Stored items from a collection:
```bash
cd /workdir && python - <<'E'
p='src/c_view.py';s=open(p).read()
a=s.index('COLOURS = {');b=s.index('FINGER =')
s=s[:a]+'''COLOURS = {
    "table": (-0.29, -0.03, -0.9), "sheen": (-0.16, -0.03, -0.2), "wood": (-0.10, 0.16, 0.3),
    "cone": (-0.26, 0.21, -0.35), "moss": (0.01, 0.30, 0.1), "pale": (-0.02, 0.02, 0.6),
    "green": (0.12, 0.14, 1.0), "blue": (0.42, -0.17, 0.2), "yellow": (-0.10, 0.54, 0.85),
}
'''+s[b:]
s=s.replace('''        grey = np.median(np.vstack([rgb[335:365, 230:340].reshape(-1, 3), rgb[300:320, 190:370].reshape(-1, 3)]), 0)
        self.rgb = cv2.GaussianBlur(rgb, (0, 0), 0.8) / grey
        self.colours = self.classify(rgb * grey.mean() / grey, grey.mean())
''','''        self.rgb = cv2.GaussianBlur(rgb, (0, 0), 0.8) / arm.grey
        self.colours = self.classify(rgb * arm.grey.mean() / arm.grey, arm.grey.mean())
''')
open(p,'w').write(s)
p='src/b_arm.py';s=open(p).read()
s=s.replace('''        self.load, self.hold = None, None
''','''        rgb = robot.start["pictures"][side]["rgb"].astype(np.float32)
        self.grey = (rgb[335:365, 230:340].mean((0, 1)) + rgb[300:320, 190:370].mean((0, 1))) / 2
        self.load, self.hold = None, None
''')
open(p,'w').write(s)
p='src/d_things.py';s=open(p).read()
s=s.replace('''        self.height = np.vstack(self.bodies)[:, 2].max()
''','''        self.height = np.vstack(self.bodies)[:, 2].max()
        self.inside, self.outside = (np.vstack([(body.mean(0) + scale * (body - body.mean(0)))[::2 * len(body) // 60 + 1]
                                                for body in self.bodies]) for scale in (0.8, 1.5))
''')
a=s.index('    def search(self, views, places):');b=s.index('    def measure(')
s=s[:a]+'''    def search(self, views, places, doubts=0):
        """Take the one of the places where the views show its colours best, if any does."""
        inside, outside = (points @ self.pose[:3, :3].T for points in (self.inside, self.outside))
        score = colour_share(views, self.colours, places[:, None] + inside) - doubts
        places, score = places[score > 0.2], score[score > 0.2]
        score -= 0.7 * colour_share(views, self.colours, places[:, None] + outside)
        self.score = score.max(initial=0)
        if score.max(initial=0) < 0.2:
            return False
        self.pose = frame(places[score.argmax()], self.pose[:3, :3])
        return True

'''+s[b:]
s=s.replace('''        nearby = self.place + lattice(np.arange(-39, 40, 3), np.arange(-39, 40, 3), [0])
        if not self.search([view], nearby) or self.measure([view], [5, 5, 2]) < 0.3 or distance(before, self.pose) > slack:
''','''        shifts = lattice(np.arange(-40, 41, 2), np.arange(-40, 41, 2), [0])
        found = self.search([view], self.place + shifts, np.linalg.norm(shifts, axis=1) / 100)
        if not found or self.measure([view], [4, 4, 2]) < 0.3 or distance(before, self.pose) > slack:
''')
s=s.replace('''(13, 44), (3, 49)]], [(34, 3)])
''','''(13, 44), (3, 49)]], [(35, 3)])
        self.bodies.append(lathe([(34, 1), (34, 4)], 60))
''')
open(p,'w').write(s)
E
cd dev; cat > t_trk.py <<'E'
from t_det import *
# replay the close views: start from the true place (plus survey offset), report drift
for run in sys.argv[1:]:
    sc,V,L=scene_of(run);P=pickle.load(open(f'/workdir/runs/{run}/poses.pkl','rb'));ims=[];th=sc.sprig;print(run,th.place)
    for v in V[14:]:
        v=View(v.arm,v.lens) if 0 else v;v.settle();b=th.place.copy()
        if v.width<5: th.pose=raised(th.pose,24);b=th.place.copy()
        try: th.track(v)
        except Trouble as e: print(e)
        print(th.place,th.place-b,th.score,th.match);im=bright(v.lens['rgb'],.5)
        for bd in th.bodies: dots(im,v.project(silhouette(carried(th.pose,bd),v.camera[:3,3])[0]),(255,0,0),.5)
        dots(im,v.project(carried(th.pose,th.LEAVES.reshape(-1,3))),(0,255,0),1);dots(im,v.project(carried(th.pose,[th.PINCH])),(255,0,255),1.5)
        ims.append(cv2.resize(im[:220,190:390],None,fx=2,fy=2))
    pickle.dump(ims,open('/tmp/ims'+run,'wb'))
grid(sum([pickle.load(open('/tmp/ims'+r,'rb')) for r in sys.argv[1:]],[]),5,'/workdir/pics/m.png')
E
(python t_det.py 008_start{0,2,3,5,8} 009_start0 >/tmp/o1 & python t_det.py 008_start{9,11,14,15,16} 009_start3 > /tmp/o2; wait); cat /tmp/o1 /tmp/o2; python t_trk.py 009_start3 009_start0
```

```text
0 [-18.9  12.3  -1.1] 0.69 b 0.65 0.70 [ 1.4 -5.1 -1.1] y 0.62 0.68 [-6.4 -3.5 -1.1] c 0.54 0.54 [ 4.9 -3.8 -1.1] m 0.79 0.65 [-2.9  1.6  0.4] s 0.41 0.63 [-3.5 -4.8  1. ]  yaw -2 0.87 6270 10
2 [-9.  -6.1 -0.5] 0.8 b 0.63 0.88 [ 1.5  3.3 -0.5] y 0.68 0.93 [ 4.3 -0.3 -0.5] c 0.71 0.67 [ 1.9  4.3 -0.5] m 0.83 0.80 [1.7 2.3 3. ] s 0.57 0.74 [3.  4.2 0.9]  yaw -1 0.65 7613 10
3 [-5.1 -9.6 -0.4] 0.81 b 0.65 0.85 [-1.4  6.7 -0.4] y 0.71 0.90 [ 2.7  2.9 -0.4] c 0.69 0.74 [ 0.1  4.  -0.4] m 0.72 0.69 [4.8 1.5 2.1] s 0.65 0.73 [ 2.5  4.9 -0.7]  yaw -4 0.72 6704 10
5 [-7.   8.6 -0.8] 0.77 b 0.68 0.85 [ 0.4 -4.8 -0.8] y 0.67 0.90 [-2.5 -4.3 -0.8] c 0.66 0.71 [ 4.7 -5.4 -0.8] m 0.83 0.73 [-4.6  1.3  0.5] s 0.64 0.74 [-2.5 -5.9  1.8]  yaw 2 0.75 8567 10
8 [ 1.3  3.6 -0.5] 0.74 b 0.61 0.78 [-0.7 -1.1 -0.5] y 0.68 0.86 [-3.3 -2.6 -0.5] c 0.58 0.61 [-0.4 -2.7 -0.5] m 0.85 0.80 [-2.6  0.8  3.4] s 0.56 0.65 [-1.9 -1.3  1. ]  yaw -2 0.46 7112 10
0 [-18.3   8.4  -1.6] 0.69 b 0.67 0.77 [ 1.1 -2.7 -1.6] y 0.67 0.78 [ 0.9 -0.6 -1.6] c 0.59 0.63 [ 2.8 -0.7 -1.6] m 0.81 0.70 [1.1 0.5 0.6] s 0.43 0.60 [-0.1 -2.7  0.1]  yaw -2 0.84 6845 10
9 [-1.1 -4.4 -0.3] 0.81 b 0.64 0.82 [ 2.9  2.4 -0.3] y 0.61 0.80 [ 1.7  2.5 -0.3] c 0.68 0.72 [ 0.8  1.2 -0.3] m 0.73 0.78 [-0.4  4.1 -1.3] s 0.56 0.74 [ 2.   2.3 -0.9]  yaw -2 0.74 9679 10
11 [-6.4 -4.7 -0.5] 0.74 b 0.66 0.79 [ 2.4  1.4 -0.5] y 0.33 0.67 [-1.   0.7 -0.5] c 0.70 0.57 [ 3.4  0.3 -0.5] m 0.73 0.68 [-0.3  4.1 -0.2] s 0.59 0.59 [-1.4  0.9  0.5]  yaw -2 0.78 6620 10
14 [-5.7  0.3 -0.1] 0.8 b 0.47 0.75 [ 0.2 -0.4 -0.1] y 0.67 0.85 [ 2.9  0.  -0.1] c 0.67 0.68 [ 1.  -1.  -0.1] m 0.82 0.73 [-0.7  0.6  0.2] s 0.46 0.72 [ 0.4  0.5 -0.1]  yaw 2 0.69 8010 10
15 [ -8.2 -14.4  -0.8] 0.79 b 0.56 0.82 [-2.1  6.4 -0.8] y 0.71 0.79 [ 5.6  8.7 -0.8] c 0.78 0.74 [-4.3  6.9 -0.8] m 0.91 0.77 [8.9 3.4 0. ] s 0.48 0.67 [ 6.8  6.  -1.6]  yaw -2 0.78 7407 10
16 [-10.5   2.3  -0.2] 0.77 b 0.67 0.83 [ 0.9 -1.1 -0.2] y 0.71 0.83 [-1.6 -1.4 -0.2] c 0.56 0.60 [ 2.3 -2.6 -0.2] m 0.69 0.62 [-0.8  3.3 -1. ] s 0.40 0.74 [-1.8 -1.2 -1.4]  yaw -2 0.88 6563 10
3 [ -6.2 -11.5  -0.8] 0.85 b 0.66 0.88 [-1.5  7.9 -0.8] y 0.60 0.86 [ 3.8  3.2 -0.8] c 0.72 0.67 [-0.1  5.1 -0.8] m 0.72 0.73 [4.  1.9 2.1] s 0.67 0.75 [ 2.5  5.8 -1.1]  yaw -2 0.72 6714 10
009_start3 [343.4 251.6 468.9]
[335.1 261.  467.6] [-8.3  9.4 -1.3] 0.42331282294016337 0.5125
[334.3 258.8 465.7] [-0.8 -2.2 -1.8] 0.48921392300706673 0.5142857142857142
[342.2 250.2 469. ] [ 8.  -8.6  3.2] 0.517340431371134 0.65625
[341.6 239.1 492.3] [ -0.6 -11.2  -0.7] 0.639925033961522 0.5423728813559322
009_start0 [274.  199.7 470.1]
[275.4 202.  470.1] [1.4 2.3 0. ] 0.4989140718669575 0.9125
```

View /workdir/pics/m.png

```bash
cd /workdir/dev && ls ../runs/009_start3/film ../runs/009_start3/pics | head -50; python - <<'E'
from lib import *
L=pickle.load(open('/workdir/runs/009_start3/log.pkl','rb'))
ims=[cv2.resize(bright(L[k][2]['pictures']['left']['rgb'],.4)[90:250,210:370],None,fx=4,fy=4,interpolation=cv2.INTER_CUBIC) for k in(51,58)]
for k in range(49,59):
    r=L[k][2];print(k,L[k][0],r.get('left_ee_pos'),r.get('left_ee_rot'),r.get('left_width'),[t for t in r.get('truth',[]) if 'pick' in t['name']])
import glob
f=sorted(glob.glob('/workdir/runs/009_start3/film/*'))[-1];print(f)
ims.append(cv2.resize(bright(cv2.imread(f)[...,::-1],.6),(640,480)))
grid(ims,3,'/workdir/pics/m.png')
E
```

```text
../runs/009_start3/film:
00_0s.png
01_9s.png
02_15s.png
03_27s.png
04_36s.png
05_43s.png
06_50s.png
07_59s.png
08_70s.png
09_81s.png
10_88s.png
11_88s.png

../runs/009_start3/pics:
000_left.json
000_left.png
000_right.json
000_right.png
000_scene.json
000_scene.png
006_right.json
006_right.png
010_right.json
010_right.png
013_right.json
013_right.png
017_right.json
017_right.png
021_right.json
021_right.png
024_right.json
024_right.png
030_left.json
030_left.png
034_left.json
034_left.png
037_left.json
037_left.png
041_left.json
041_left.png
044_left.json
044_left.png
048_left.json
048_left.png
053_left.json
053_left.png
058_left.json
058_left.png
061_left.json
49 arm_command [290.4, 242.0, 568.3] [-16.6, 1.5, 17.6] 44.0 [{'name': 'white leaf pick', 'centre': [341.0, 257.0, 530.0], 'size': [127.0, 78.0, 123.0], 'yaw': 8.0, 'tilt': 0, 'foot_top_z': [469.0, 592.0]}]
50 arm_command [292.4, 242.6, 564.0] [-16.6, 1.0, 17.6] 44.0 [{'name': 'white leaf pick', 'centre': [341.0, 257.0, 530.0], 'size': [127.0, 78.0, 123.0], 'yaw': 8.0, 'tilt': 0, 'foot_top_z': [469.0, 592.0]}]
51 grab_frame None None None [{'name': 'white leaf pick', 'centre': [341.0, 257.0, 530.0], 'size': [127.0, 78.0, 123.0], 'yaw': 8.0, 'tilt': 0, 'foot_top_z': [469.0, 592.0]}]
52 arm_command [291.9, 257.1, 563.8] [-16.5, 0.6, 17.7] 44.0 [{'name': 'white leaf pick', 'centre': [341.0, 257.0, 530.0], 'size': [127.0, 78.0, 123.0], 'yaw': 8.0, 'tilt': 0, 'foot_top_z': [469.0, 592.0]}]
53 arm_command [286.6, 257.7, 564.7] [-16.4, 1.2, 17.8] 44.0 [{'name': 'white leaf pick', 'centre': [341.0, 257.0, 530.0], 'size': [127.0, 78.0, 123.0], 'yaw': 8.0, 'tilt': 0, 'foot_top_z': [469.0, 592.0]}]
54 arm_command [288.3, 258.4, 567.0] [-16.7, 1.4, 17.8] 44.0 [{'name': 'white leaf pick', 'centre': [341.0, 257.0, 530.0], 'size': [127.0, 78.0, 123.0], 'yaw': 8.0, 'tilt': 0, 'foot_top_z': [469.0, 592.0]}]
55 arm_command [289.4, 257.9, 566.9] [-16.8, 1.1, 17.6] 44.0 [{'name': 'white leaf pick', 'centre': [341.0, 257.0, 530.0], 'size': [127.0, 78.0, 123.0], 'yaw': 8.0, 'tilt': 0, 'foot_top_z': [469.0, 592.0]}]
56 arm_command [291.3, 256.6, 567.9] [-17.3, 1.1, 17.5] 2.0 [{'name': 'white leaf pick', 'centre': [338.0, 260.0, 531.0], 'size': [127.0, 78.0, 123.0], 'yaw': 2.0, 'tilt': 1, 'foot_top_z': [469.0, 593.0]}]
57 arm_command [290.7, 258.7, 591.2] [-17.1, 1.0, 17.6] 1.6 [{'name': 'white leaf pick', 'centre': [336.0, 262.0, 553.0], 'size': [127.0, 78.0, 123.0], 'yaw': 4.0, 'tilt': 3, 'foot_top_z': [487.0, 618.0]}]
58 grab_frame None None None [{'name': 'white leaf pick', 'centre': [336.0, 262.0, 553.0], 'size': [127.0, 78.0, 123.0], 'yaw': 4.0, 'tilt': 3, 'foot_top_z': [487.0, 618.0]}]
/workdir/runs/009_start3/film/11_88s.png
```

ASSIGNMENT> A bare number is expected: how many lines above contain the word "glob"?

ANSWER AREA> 2